A Universidade de Harvard assumiu durante décadas ter uma cópia barata da Magna Carta, comprada por menos de 30 dólares, mas dois investigadores concluíram que é uma versão rara de 1300 emitida pelo rei britânico Eduardo I.
A Magna Carta original estabeleceu em 1215 o princípio de que o rei está sujeito à lei e constituiu a base de constituições em todo o mundo. Existem quatro cópias do original e, até agora, acreditava-se que existiam apenas seis cópias da versão de 1300.
"A minha reação foi de espanto e, de certa forma, admiração por ter conseguido encontrar uma Magna Carta até então desconhecida", contou David Carpenter, professor de História Medieval no King's College London.
O professor estava a pesquisar no 'site' da Biblioteca da Faculdade de Direito de Harvard em dezembro de 2023 quando encontrou o documento digitalizado.
Carpenter juntou-se a Nicholas Vincent, professor de História Medieval na Universidade de East Anglia, no Reino Unido, para confirmar a autenticidade do documento de Harvard.
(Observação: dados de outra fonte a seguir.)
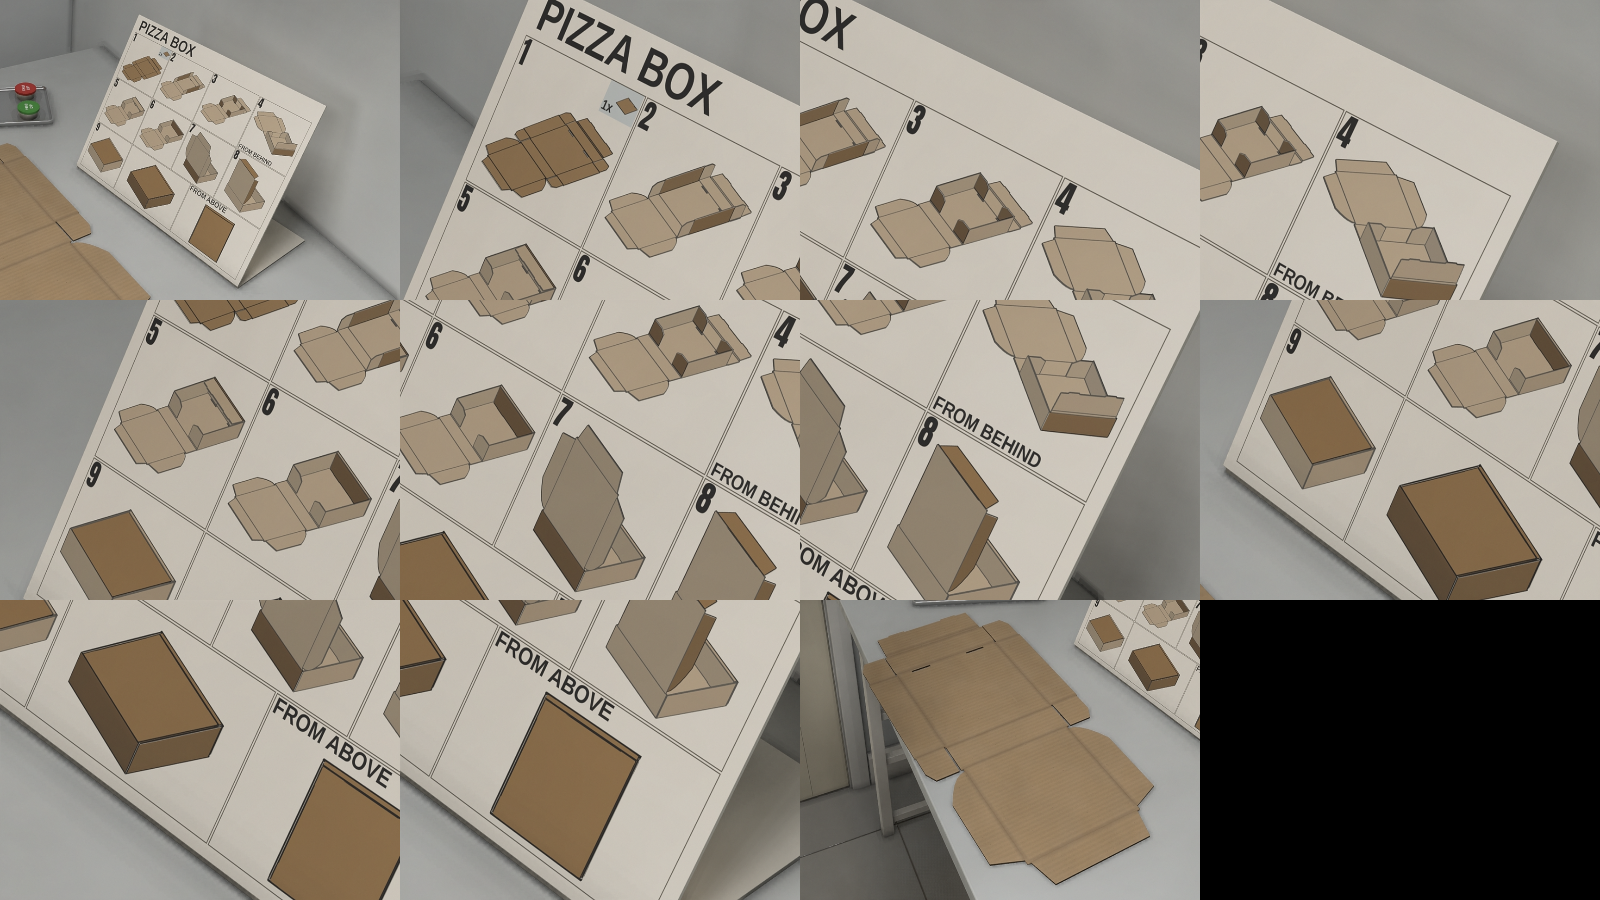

Comparando-a com as outras seis cópias de 1300, Carpenter descobriu que as dimensões correspondiam. Viraram-se depois para imagens geradas por bibliotecários de Harvard utilizando luz ultravioleta e imagens espetrais. A tecnologia ajuda os académicos a ver detalhes em documentos desbotados que não são visíveis ao olho humano.
Isto permitiu-lhes comparar os textos palavra a palavra, bem como a caligrafia, que inclui um grande 'E' maiúsculo no início de 'Edwardus' e letras alongadas na primeira linha.
Depois do original de 1215 impresso pelo rei João de Inglaterra, foram escritas cinco outras edições nas décadas seguintes --- até 1300, a última vez que o documento completo foi publicado e autorizado pelo selo do rei.
A versão de 1300 da Magna Carta é "diferente das versões anteriores numa série de pequenos aspetos, e as alterações encontram-se em cada um deles", apontou Carpenter.
Harvard teve de atingir padrões elevados para provar a autenticidade, garantiu Carpenter, e fê-lo "com distinção".
A sua cópia gasta e descolorada da Magna Carta vale milhões de dólares, estimou Carpenter --- embora Harvard não tenha planos para a vender. Uma versão de 1297 da Magna Carta foi vendida em leilão em 2007 por 21,3 milhões de dólares.
O outro mistério por detrás do documento foi o percurso que fez até Harvard. Esta tarefa foi deixada a Vincent, que conseguiu segui-la até ao antigo distrito parlamentar de Appleby, em Westmorland, Inglaterra.
A biblioteca da Faculdade de Direito de Harvard comprou o seu exemplar em 1946 a um livreiro de Londres por 27,50 dólares. Na altura, a data foi erradamente atribuída a 1327.
Vincent determinou que o documento foi enviado para uma leiloeira britânica em 1945 por um ás da aviação da Primeira Guerra Mundial, que também desempenhou um papel na defesa de Malta na Segunda Guerra Mundial.
O herói de guerra, Forster Maynard, herdou os arquivos de Thomas e John Clarkson, que lideravam campanhas contra o tráfico de escravos.
"Há ali uma cadeia de ligações, por assim dizer, uma prova cabal, mas ainda não há provas claras de que esta seja a Carta Magna de Appleby. Mas parece-me muito provável que seja", frisou Vincent.
O professor confessou que gostaria de encontrar uma carta ou outra documentação que mostre que a Magna Carta foi entregue a Thomas Clarkson.
Vincent e Carpenter planeiam visitar Harvard em junho para ver a sua Magna Carta em primeira mão --- e dizem que o documento é tão relevante como sempre numa altura em que Harvard está em conflito com a administração liderada pelo Presidente norte-americano Donald Trump, sobre quanta autoridade o governo federal deve ter sobre a sua liderança, admissões e ativismo no campus.